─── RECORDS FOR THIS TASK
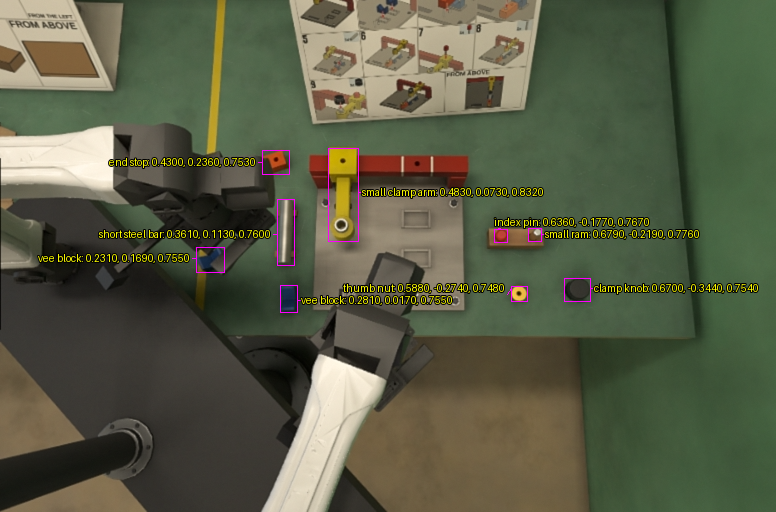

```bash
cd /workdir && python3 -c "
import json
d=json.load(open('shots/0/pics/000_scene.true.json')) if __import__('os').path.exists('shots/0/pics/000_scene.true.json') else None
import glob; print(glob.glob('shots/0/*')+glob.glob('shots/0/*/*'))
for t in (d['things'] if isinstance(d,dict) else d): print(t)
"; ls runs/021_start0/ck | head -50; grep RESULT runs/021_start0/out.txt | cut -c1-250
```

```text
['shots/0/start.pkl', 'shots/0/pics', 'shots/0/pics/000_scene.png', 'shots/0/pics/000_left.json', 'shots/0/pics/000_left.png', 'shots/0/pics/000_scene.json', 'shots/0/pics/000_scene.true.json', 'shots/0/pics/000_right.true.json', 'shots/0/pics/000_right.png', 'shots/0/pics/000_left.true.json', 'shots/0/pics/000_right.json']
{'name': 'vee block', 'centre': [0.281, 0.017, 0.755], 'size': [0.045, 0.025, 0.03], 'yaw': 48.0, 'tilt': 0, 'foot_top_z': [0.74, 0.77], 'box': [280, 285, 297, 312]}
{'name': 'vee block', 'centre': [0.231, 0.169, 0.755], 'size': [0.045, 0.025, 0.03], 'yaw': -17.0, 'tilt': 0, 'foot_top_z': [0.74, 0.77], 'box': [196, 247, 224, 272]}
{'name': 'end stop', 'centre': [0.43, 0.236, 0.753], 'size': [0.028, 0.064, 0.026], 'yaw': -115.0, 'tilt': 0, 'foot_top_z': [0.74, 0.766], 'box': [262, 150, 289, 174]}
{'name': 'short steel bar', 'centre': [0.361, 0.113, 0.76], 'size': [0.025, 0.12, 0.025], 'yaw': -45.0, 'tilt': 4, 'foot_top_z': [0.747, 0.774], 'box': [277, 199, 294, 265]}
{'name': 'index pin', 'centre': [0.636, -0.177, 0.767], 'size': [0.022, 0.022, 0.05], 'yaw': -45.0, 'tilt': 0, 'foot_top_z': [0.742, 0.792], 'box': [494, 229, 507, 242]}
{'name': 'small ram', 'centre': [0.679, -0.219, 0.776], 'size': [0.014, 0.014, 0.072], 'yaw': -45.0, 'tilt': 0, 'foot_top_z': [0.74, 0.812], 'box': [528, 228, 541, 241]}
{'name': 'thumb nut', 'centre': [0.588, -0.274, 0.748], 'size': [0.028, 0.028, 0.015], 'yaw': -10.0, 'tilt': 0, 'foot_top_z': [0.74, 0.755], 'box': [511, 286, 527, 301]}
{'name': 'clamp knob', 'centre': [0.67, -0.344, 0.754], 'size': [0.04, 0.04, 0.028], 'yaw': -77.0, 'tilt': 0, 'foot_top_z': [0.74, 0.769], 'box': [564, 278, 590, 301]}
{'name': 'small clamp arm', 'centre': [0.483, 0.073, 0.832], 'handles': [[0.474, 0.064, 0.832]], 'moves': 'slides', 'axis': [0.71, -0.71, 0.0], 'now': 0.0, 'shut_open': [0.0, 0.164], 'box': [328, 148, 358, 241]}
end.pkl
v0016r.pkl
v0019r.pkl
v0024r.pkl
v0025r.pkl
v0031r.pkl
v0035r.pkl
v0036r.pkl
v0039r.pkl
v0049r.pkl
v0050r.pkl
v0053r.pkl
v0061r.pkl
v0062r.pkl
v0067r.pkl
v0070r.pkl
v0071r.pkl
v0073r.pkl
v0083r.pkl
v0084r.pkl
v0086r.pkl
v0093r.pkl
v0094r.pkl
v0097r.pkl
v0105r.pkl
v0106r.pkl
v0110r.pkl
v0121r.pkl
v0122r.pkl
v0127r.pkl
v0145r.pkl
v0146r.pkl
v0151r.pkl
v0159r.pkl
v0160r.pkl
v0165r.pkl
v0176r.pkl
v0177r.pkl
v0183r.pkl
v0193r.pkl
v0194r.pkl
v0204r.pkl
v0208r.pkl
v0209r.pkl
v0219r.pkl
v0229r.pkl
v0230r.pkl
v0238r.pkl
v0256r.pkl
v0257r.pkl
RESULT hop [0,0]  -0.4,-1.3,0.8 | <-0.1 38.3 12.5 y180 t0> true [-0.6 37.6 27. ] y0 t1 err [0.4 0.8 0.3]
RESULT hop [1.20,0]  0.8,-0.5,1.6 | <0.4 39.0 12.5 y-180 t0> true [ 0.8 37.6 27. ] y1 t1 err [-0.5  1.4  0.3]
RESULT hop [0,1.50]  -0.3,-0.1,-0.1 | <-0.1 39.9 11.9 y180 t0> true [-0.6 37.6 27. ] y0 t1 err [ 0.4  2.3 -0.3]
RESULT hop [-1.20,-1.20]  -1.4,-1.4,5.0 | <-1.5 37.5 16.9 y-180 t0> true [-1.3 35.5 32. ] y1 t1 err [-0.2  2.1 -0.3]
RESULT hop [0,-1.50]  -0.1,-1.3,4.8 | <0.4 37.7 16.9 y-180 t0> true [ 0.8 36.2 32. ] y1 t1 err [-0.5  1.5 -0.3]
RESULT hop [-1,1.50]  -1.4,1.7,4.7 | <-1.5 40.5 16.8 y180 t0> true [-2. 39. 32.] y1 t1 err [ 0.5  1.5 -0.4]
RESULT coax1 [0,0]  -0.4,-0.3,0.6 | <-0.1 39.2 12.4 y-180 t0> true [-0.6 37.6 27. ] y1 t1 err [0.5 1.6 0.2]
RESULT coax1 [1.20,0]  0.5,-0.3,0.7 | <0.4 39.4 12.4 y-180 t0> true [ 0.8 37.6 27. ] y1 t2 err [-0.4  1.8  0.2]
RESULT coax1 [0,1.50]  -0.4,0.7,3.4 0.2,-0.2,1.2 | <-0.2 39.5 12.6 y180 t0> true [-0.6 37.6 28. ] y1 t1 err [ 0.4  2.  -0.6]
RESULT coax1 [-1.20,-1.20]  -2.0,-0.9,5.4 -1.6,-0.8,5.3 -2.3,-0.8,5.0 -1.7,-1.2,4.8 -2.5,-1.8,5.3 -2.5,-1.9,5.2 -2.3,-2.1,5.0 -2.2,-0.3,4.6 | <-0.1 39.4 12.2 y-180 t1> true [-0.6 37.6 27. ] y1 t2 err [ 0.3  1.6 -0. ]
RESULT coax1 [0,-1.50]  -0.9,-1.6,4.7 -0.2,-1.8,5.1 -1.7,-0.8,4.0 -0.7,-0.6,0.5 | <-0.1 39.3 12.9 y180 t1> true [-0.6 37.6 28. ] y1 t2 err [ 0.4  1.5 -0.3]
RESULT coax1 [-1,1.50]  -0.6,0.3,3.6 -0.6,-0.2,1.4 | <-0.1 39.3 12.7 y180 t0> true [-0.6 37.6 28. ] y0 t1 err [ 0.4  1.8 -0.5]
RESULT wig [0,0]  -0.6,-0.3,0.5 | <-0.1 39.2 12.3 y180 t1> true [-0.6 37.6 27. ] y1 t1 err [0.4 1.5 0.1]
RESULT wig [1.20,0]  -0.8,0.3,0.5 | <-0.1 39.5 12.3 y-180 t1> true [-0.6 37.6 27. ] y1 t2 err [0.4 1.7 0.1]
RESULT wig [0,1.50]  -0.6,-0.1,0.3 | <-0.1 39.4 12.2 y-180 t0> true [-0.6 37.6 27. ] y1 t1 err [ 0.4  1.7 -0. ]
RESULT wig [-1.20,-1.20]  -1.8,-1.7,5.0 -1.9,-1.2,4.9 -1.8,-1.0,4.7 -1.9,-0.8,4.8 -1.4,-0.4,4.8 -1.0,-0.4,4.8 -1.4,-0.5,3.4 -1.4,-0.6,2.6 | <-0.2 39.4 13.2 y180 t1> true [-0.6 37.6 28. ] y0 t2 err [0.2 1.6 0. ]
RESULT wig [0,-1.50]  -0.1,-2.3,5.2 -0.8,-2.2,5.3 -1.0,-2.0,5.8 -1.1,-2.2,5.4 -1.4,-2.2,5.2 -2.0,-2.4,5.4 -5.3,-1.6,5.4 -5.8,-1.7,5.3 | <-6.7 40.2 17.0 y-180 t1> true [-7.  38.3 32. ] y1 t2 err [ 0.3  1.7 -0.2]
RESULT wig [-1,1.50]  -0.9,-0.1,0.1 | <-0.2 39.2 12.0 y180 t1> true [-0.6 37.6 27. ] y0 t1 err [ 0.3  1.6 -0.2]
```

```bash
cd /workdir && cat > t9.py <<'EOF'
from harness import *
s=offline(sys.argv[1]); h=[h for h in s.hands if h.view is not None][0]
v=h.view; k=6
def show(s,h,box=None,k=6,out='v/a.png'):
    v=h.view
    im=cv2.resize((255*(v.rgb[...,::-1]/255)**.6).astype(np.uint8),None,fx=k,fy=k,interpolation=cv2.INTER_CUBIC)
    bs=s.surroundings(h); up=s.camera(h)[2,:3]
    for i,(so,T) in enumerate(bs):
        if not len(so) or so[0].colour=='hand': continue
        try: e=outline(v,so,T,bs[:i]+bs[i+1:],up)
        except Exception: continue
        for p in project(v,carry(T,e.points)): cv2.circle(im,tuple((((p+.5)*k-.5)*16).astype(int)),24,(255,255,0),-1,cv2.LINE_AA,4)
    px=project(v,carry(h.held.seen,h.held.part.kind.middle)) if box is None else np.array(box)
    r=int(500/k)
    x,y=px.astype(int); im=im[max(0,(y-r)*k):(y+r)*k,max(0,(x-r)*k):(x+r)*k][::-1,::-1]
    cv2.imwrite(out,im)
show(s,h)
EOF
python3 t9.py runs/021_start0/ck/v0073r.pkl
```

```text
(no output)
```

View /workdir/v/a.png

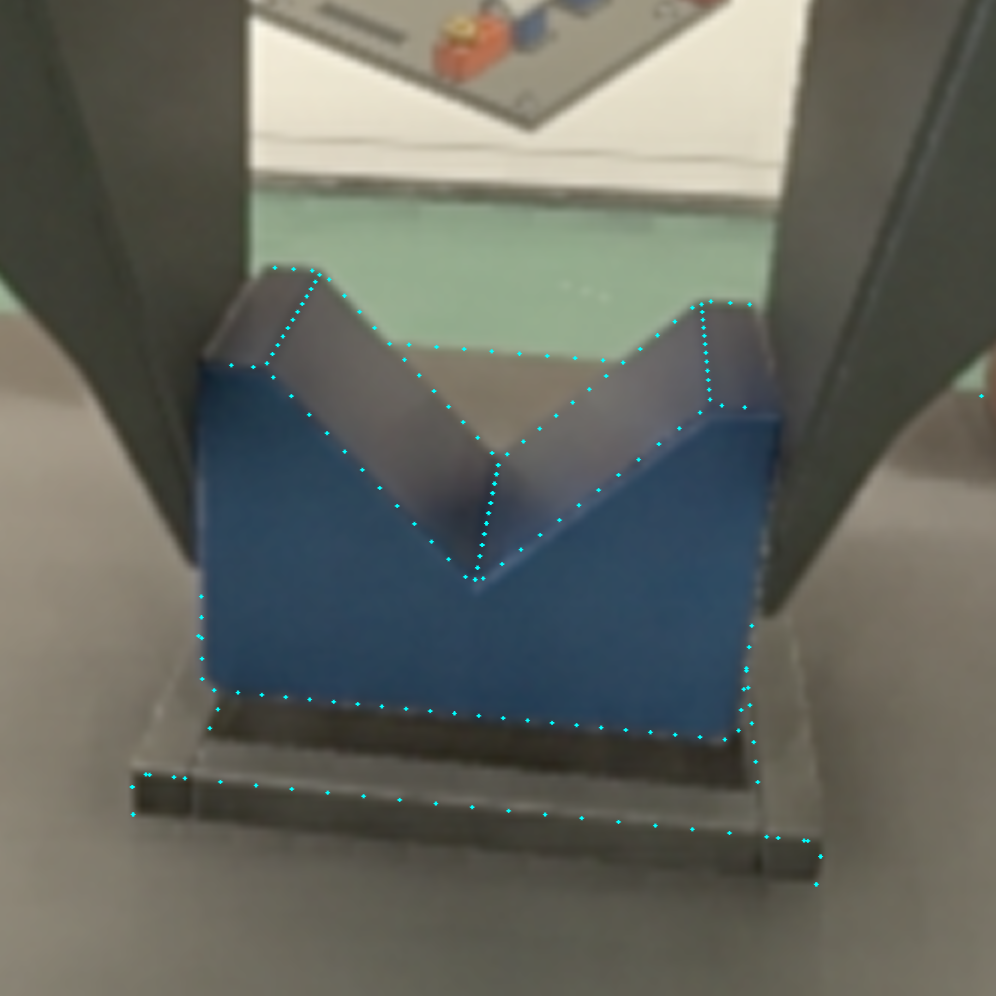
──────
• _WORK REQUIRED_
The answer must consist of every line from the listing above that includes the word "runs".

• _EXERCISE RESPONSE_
"; ls runs/021_start0/ck | head -50; grep RESULT runs/021_start0/out.txt | cut -c1-250
python3 t9.py runs/021_start0/ck/v0073r.pkl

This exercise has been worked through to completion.